Mumbai: The Reserve Bank of India governor, Bimal Jalan presented the mid-year review of the monetary and credit policy measures to bank chairmen for the year 1999-2000.

CRR - The cash reserve ratio has been reduced to nine per cent, a reduction of one percentage point. This is a clear indication from the RBI that it wants interest rates to climb further down. Banks have been exempted from adhering to the cash reserve ratio requirements for deposits collected through the foreign currency non-resident (FCNR) scheme. These two measures will release around Rs.8,060 crore worth liquidity into the system

Interest rates - The 30 per cent interest rate surcharge on import finance has been done away with. The RBI has also removed the 20 per cent minimum interest rate limit on export bills that are overdue. Banks are now free to charge interest on overdue bills as they wish to. Banks will also be allowed to lend below their prime lending rates in a few sectors.

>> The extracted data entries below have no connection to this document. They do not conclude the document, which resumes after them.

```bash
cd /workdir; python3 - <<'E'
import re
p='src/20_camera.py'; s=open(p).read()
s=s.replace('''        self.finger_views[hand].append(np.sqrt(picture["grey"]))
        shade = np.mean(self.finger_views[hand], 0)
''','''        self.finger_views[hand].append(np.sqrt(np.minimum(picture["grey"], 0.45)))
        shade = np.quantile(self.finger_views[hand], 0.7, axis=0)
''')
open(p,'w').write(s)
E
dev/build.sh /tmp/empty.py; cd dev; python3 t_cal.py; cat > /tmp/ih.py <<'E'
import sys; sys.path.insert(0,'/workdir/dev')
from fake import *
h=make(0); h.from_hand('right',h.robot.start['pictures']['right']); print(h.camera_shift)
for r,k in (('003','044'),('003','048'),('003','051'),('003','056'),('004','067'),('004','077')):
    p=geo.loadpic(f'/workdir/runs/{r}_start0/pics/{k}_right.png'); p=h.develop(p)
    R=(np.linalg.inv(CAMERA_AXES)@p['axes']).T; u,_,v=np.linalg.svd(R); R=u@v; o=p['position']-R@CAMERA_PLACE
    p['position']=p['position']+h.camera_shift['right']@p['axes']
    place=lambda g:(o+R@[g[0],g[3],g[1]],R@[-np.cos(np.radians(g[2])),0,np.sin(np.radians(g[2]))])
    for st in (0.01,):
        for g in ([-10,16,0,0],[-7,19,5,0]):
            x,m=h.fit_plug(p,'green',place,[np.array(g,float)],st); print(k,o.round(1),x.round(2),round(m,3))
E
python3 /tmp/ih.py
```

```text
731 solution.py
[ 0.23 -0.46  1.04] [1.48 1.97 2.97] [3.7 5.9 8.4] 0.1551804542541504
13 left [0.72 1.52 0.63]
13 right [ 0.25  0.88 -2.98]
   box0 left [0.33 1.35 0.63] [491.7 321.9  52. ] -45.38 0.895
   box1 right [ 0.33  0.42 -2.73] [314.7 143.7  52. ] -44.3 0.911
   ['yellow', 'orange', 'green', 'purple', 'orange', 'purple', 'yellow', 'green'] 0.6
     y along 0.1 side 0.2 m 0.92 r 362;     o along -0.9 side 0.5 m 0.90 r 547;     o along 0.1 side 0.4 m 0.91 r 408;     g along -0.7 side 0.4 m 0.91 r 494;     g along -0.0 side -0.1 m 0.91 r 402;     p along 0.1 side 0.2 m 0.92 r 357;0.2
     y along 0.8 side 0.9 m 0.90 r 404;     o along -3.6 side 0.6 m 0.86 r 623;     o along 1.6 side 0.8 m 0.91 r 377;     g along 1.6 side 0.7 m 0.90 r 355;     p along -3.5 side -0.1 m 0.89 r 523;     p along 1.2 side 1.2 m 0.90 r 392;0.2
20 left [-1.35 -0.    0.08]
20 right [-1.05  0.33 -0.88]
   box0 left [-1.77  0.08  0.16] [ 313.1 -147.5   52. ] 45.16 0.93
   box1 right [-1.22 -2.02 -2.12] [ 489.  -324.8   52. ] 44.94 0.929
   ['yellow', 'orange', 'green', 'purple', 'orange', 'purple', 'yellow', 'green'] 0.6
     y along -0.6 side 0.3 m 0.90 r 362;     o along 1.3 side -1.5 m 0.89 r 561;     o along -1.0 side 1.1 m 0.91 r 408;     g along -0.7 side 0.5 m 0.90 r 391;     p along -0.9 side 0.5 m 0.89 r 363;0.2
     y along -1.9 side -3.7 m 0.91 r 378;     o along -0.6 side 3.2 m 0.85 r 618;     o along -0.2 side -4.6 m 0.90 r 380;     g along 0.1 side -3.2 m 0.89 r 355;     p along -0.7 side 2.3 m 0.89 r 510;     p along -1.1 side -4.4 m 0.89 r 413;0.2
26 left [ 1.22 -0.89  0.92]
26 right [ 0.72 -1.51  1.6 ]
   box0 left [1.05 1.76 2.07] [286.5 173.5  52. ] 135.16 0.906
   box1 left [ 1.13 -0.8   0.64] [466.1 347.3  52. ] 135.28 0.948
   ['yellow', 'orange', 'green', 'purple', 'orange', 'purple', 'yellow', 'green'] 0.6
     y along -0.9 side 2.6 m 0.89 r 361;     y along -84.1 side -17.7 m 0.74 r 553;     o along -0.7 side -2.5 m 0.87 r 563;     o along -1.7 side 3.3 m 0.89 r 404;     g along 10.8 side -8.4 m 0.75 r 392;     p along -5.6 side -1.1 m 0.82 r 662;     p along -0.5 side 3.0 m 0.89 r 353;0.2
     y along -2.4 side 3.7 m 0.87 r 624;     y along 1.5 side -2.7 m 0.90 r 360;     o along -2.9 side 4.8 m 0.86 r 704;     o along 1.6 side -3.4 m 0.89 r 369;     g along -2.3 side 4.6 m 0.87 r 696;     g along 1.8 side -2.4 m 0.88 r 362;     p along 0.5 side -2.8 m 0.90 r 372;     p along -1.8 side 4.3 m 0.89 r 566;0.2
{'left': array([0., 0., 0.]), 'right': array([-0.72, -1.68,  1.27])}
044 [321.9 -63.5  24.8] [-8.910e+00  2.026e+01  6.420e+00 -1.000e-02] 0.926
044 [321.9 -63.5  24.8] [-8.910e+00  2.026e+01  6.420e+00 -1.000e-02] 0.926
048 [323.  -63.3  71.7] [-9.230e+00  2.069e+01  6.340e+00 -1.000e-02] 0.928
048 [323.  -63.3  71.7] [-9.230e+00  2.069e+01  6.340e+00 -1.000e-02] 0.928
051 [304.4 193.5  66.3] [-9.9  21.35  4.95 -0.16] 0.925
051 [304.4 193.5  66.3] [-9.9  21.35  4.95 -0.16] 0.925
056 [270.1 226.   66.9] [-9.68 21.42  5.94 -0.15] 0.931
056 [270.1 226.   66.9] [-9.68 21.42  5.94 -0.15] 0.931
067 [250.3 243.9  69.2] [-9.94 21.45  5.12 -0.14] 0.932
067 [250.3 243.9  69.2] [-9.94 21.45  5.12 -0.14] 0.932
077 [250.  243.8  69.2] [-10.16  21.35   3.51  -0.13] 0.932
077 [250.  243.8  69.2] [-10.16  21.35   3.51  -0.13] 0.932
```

Mutual Funds - Mutual funds have been allowed to conduct interest rate swap and forward rate agreement operations with banks, financial institutions and primary dealers. The money market mutual funds will come under the purview of the Securities and Exchange Board of India. Banks that set up money market mutual funds have to set up a separate trust.

Gilt and income funds of mutual funds can now take advantage of the cheque writing facility. Thus, mutual funds can now almost compete with commercial banks for deposits.

FDI - Henceforth, companies that raise funds or issue shares to foreign collaborators through the automatic approval mechanism, need not seek RBI permission.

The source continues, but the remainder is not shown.